In Uncategorized on 06/17/2021 at 15:12

Back in the day when the US Tax Court website served some useful purpose, thereon appeared a statement that ran something like this: “Generally, a Tax Court Opinion is issued in a regular case when the Tax Court believes it involves a sufficiently important legal issue or principle.” “Generally, a Memorandum Opinion is issued in a regular case that does not involve a novel legal issue. A Memorandum Opinion addresses cases where the law is settled or factually driven.”  See my blogpost “One Size Fits Most,” 3/4/21.

So one expects a full-dress Tax Court Opinion to have a certain gravitas; if not an Olympian pronouncement, or one accompanied with Sinaiatical tablets, then at least an oracular quality.

Today Judge Gale decides his colleagues can dismiss a petition seeking to review denial of Section 7430(a)(1) administrative expenses, in Robert Stein & Elaine Stein, 156 T. C. 11, filed 6/17/21. Especially since IRS agrees.

It’s not as if Section 7459(d) mandatory entry of decision for IRS is in play. Rob & Elaine must have had at least some kind of claim that they prevailed in whatever throwdown they had with IRS.

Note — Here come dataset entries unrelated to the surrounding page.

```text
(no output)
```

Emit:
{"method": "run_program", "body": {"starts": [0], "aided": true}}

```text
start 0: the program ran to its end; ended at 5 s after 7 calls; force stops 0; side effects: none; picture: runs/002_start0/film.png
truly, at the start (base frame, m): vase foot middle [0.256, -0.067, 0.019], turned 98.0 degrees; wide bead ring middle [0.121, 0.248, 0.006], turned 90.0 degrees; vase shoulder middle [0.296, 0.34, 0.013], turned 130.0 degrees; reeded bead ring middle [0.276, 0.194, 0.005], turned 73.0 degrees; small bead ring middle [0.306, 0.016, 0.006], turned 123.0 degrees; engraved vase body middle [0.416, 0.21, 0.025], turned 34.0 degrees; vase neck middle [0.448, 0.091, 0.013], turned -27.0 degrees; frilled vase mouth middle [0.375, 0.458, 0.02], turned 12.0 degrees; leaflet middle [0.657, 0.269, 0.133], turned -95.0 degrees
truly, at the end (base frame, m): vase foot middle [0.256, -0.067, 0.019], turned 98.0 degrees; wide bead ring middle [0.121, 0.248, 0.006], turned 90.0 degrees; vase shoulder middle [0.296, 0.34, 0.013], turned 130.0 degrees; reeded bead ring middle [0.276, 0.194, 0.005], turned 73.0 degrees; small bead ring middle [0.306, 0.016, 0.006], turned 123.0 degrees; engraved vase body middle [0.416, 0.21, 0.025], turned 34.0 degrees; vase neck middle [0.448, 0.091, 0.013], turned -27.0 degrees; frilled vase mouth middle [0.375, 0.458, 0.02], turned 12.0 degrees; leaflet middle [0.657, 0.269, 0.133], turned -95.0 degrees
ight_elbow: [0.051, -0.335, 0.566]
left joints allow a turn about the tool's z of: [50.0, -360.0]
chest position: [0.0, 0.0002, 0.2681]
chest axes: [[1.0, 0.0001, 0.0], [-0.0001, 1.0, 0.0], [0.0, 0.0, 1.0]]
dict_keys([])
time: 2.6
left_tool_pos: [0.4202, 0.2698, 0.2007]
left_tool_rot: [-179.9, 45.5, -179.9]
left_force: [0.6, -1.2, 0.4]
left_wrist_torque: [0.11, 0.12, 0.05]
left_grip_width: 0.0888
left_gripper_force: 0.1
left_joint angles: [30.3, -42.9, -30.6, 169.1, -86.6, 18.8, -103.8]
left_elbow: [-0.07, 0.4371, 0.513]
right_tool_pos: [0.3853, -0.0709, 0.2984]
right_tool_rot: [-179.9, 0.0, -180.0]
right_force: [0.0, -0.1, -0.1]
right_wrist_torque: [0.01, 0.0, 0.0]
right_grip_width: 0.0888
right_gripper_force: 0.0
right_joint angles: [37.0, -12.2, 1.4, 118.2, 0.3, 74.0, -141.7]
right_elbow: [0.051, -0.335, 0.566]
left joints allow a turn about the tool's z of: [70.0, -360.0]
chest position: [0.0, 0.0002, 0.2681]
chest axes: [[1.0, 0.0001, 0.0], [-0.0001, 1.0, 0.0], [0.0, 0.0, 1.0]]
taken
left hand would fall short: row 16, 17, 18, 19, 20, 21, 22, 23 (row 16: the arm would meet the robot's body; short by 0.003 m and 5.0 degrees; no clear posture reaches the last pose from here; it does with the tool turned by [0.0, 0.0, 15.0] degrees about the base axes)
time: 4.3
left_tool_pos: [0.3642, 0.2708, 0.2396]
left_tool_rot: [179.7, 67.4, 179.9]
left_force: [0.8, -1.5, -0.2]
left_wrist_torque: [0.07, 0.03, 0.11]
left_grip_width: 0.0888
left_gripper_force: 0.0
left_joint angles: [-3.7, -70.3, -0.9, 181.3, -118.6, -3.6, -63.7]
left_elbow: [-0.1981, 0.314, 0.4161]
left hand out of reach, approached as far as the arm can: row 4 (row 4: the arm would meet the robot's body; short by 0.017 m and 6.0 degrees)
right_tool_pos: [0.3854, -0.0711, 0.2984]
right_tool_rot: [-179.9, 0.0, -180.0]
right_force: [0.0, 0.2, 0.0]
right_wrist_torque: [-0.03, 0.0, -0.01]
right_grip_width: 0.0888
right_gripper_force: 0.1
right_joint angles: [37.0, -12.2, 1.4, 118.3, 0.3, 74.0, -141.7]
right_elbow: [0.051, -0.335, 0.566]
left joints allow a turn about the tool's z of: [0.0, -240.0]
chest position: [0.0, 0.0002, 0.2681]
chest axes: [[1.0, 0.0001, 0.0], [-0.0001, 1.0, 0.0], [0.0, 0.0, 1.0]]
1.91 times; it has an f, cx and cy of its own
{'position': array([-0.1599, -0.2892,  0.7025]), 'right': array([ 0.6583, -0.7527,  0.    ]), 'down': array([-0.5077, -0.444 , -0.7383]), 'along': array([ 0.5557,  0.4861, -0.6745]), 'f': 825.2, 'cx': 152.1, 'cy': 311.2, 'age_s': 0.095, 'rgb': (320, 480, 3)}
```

So after plowing through Wagner, Davidson, Jacobson, and Mainstay Business Solutions, all of which I’ve blogged, he decides they can. Now all we need are worker classifications and 501(c)(3) knockouts.  

Or maybe Tax Court should adopt its own version of FRCP 41.

“Because there is no Rule that governs motions for voluntary dismissal, we look to the Federal Rules of Civil Procedure to guide our consideration of such motions. See Rule 1(b), (d). Under rule 41(a)(1)(A) of the Federal Rules of Civil Procedure, a plaintiff may voluntarily dismiss a civil action without a court order either by filing a notice of dismissal before the opposing party serves an answer or a motion for summary judgment or by filing a stipulation of dismissal signed by all parties who have appeared. Otherwise, a case may be dismissed at a plaintiff’s request only by court order. See Fed. R. Civ. P. 41(a)(2). A court ‘enjoys broad discretion in determining whether to allow a voluntary dismissal’ pursuant to rule 41(a)(2) of the Federal Rules of Civil Procedure, and such a dismissal should generally be granted ‘unless the defendant will suffer clear legal prejudice, other than the mere prospect of a subsequent lawsuit, as a result.’ When a court issues an order granting a voluntary dismissal, the dismissal is deemed to be without prejudice and the lawsuit is treated as if it had never been filed.” 156 T. C. 11, at pp. 4-5. (Citations omitted).  

Judge, you just wrote the Rule. Now just ask Ch J Maurice B (“Mighty Mo”) Foley to adopt it.